Registered investment advisers abide by principles of fiduciary duty that put the client first. These principles are incorporated in the Standards of Practice endorsed by IAA members.
The statutory framework of the Investment Advisers Act of 1940 has proven remarkably robust in protecting investors while allowing the advisory profession to grow to benefit investors, the capital markets, and the U.S. economy. However, the financial services landscape has evolved significantly over the last 80 years, and certain of the regulations adopted pursuant to the Advisers Act have not kept pace with these developments.
Among other things, the IAA has long advocated modernizing the advertising rule – adopted in 1961 – and replacing it with a principles-based approach that better reflects modern communications and investor needs for meaningful information. We are pleased that the SEC proposed changes to the advertising rule last November, consistent with a principles- based approach. We submitted extensive comments and have continued to engage with the SEC on the proposal’s potential effects on advisers in practice and ways it can be improved. We expect that the SEC will issue a final rule later this year.
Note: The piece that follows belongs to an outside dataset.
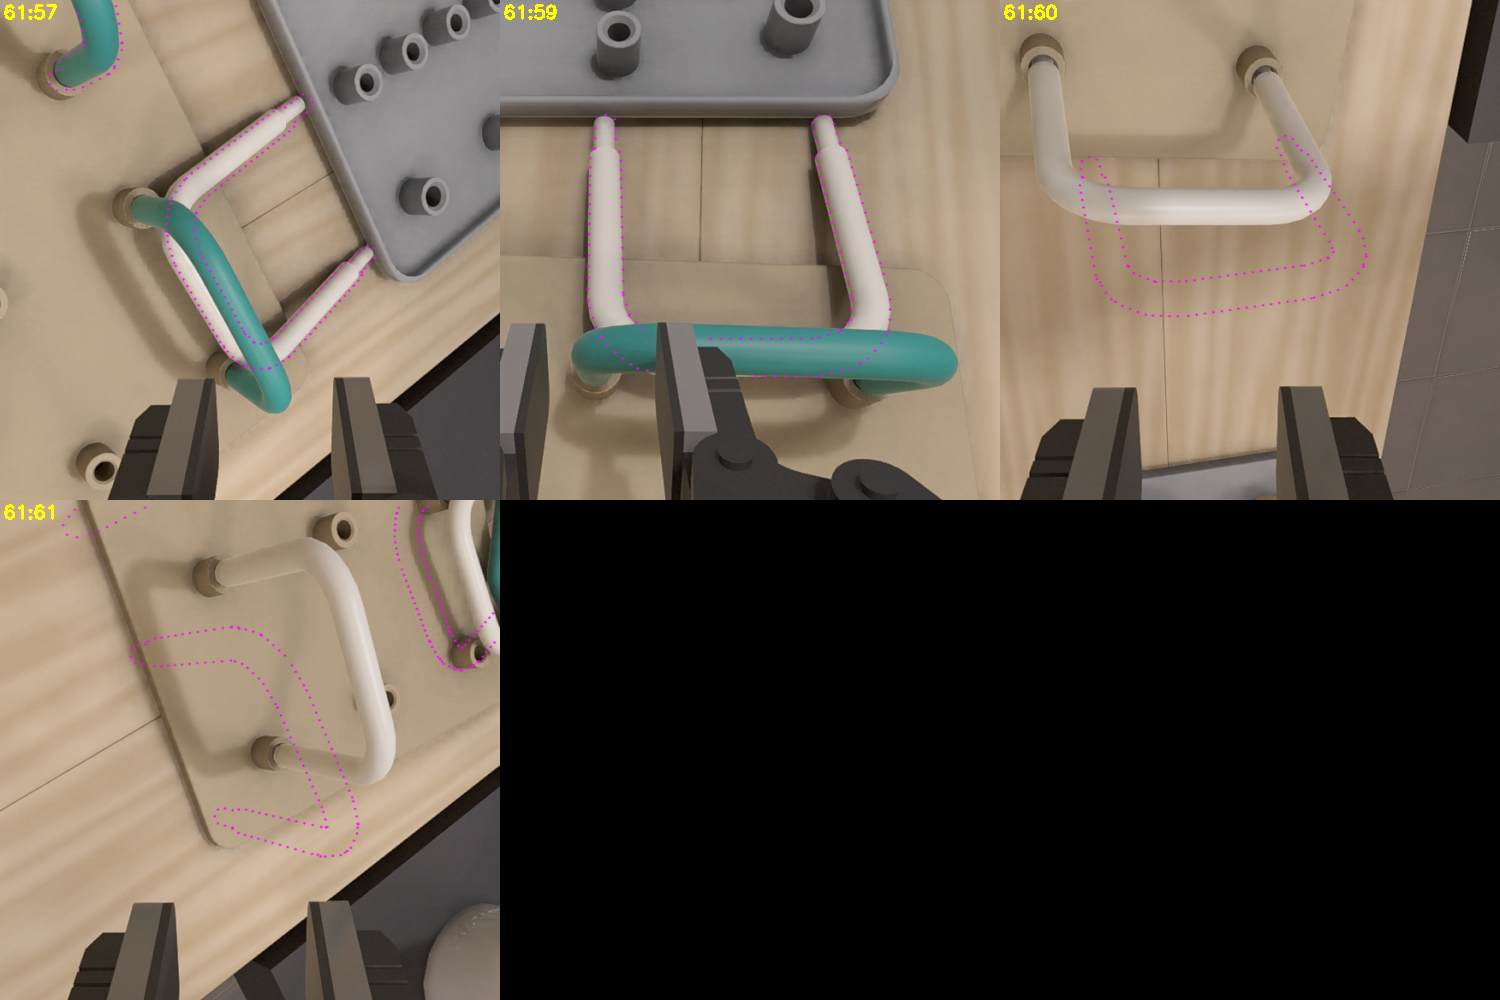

We also support and are engaged in efforts to: update the needlessly complex custody rule to facilitate advisers’ compliance and more effectively protect investors and are pleased that the SEC is working on a proposal to amend this rule; broaden the definitions of “accredited investor” and “qualified institutional buyer” (beyond what the SEC proposed in December) to provide investors with greater choice regarding their investment options; streamline and update the pay-to-play rules on political contributions; and refashion the SEC’s outdated framework for electronic delivery. The IAA supports the DOL’s recent adoption of a rule that permits electronic delivery of certain retirement plan information.
The IAA has long advocated that all financial professionals who provide investment advice about securities to clients should be required to act pursuant to fiduciary principles. The SEC adopted a comprehensive rulemaking package in June 2019 that is intended to raise the standard of conduct for broker-dealers, reaffirm investment advisers’ fiduciary duty under the Advisers Act, and reduce investor confusion as to the services offered by – and standards applicable to – their financial professional.
The IAA has worked closely with its members to help them implement the new “client relationship summary (Form CRS)” disclosure document for retail investors, which went into effect on June 30. We will also continue to advocate before the SEC to ensure that its interpretation, implementation, and enforcement of this rulemaking package preserve the overarching Advisers Act fiduciary duty, hold financial professionals to a robust investor protective standard, clearly delineate the essential differences between brokerage and advisory activities, and are effective in achieving the SEC’s goals for Form CRS.
The IAA is also engaged on the DOL’s proposal for a new prohibited transaction class exemption for investment advice fiduciaries. This proposal follows the withdrawal of the DOL’s 2016 fiduciary rule after it was vacated by the Court of Appeals for the Fifth Circuit.
The IAA also continues to closely monitor state efforts to impose their own fiduciary rules on financial professionals to ensure that these rules do not affect federally-registered investment advisers and their representatives. The National Securities Markets Improvement Act of 1996 (NSMIA) spells out the respective oversight authority of states and the SEC over investment advisers, and prohibits states from imposing substantive regulation on SEC-registered advisers. We are pleased that, following our response to proposed fiduciary rules in Massachusetts and Oklahoma, both states decided to remove references to federal covered advisers and their representatives from the scope of their new regulations.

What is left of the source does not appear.